Sunday, May 20, 2012

Today's Readings, Psalmody and Gospel


Spring has finally arrived in New York!  One of the great passages of springtime anywhere is that we celebrate "Eastertide", the 50 days of the liturgical season of Easter now.  Many thousands of catechumens around the globe are also receiving their First Holy Communion, the body, blood, soul and divinity of Jesus, Our Lord.

In today's readings, we hear  first from the Acts of the Apostles, the great New Testament Book that is placed fifth in the canon, just after the four holy Gospels of Mathew, Mark, Luke and John.  Peter, the first Pope, stands up among the 120 disciples in the Church of our infancy in Jerusalem.  He announces that they must choose a successor Apostle to replace Judas who betrayed our Lord and refused his mercy, perishing in an unthinkable way.  Matthias is chosen by lot.  Judas Barsabbas was worthy as well but the disciples trusted in the Holy Spirit to choose for them between the two disciples who were witnesses to the ministry of Jesus from the time of his baptism until his Ascension.  This is great testimony about our unbroken apostolic succession that carries on to this day with our bishops, who are truly the successors of the Apostles.  We recall this every time we say and pray the Nicene Creed and say, "One holy catholic and apostolic church."

Our Psalm reminds us that Jesus is in heaven, that he sits at the right hand of God the Father and is our just judge.  We must also remember that he is transcendent, no longer confined by time and space.  So he is equally present to the heavenly choir of Angels and Saints as he is to us when the bread and wine which we offer on the altar of sacrifice become consecrated into his body and blood.


Deus caritas est.
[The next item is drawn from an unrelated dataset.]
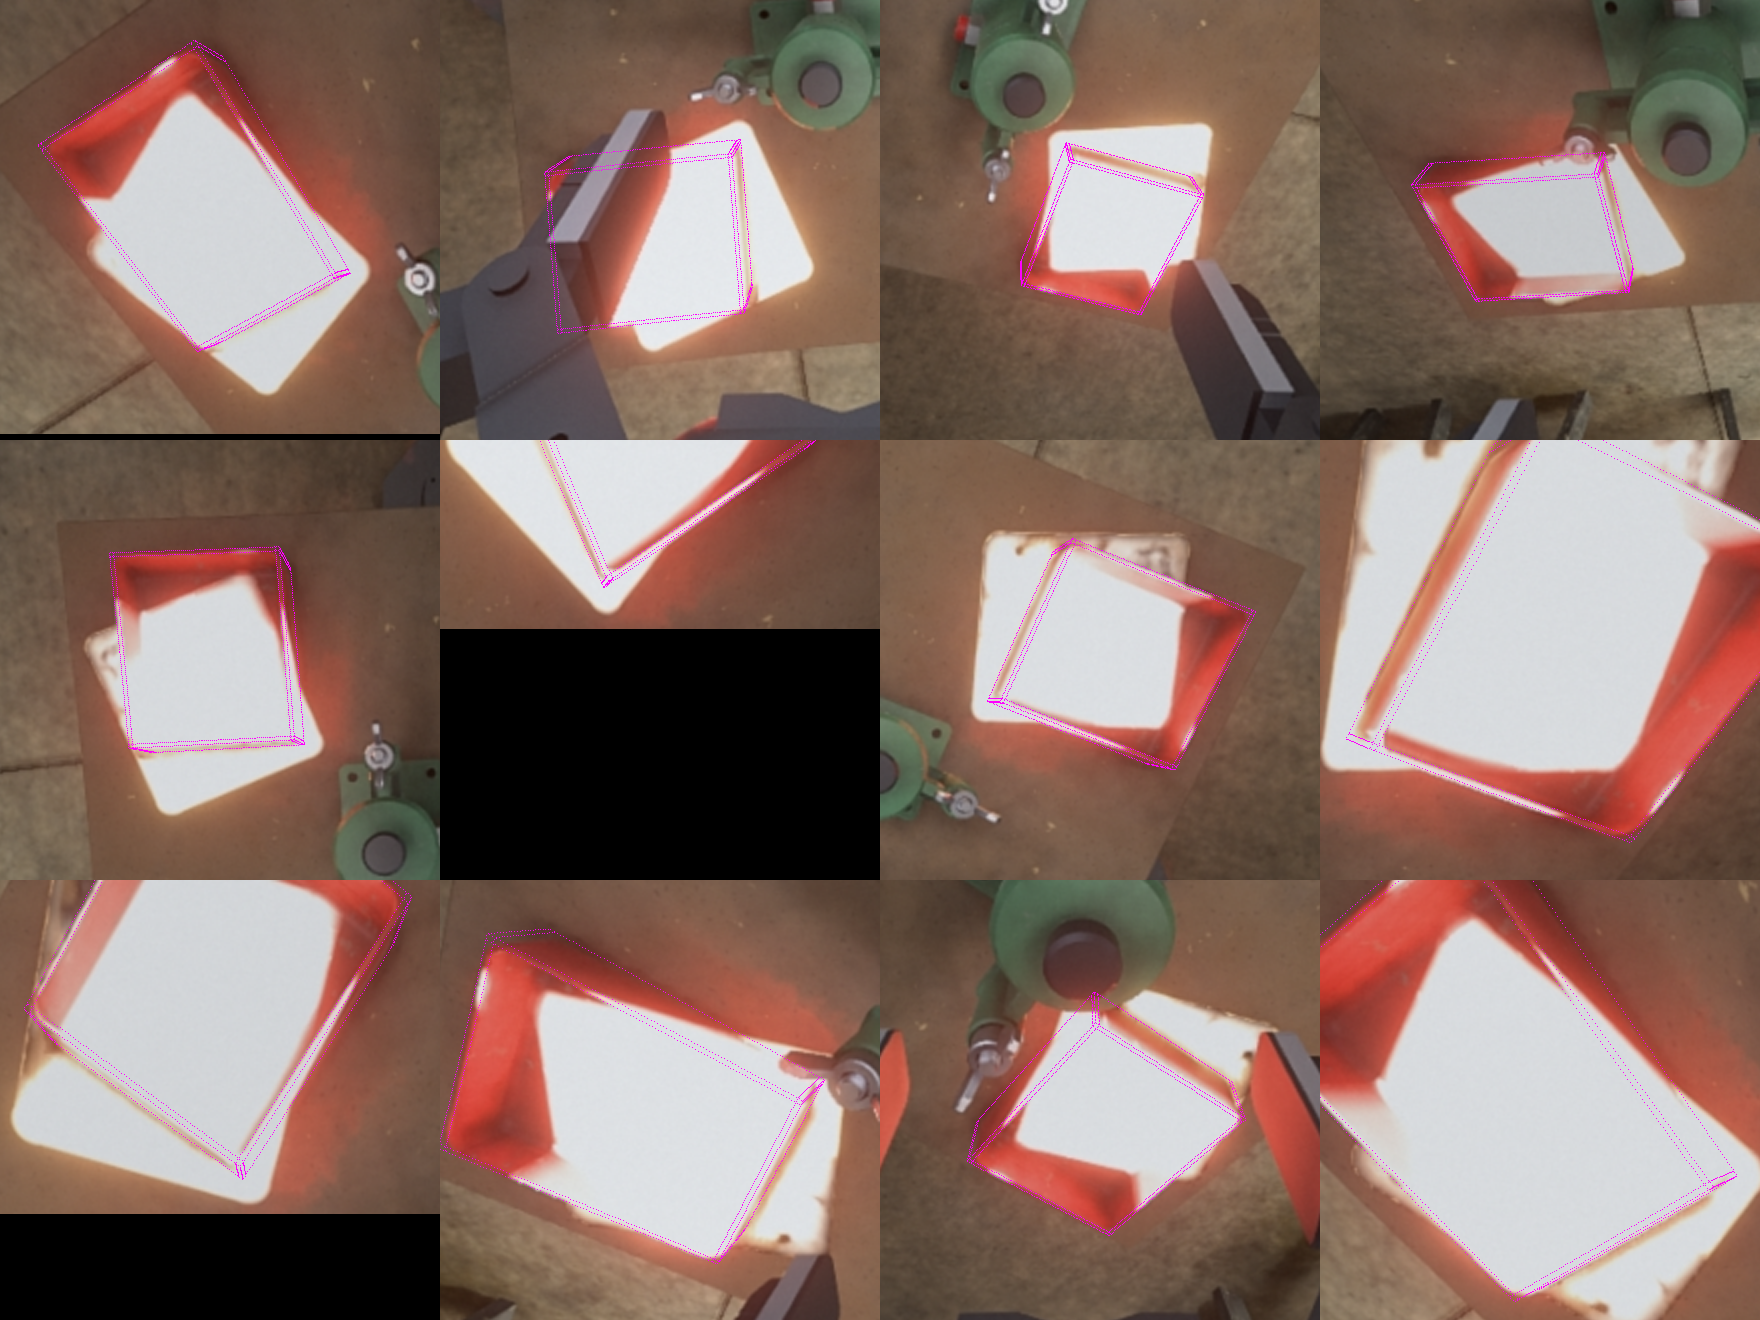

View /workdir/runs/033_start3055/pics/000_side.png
God is Love.  Love is God.
In our second reading, Saint John the Evangelist reminds us (in his first "Epistle" or letter) that:
"God is love, and whoever remains in love
remains in God and God in him."

We must remain in his love to get to eternity.  This means we must always have virtue on our mind, not vice.  We must seek sanctification and purification most especially through the sacraments of the Church, the universal sacrament of salvation (Lumen Gentium).  


Jesus Christ is Truth; in fact the fulfillment of all truth known by man since the beginning of time.
In the Gospel, we hear a great prayer from the Son to the Father.  Jesus asks that we be consecrated in truth.  What is truth? This is the question Pontius Pilate (the pagan Roman ruler of Judea) will ask our Messiah Jesus in the very next chapter of John's Gospel after today's selection (Jn 18:38).  The answer to his question, is that Jesus is TRUTH.  He who has already said this to his disciples earlier in Saint John's Gospel.  We recall that passage- "I am the way, the truth and the life" (Jn 14:6).  


He sends us into the world as his light to bring good news to all, the literal meaning of the world "gospel" in Greek.  When we know this and live this truth, we see his face in everyone we encounter.  Just as the great saints have done.  The witness to hope that we see in Blessed Mother Theresa or Pope John Paul II.  We see it also in the "little flower", Saint Therese of Liseaux and the multitudes who make up the cloud of witnesses.  So many, but never easy...How do we prepare for this ministry to the world?


We do so by receiving Holy Communion.  Receiving Communion can be easy if we trivialize it as such.  We just present ourselves to the minister properly and receive him and then consume Him.  However, what makes it Holy is how we prepare to do so.


It is not unlike the first Holy Comminicants.  They properly prepare through prayer and study of Holy Mother Church, her tradition and scripture.  The go to the Sacrament of Reconciliation beforehand.  We should view the example of the children as a good signal for us to do the same.  


How else can we be the light of the world?
How else can we be holy?
How else can we not belong to the world, but to God the Father, His son the Christ (today's Gospel) and His Holy Spirit?


We are called to be virtous and "innocent"' just like the little children who received him for the first time this year.  Remember Jesus says we must be like little children to enter the kingdom of heaven (Mathew, Chapter 18, verse 3).




What can stop us from saying "yes" to Jesus and not yes to the false notions of sin?
Perhaps that very world that he warns us about, that by some great mystery is filled with evil can turn us from goodness and God to sinfulness and vice which is not of God.


We must sanctify ourselves through our one, holy, catholic and apostolic faith and turn the darkness of the world into His lightness and being.


For the world will be a better place with much faith, hope and charity then.  Who, in goodness, will argue against this?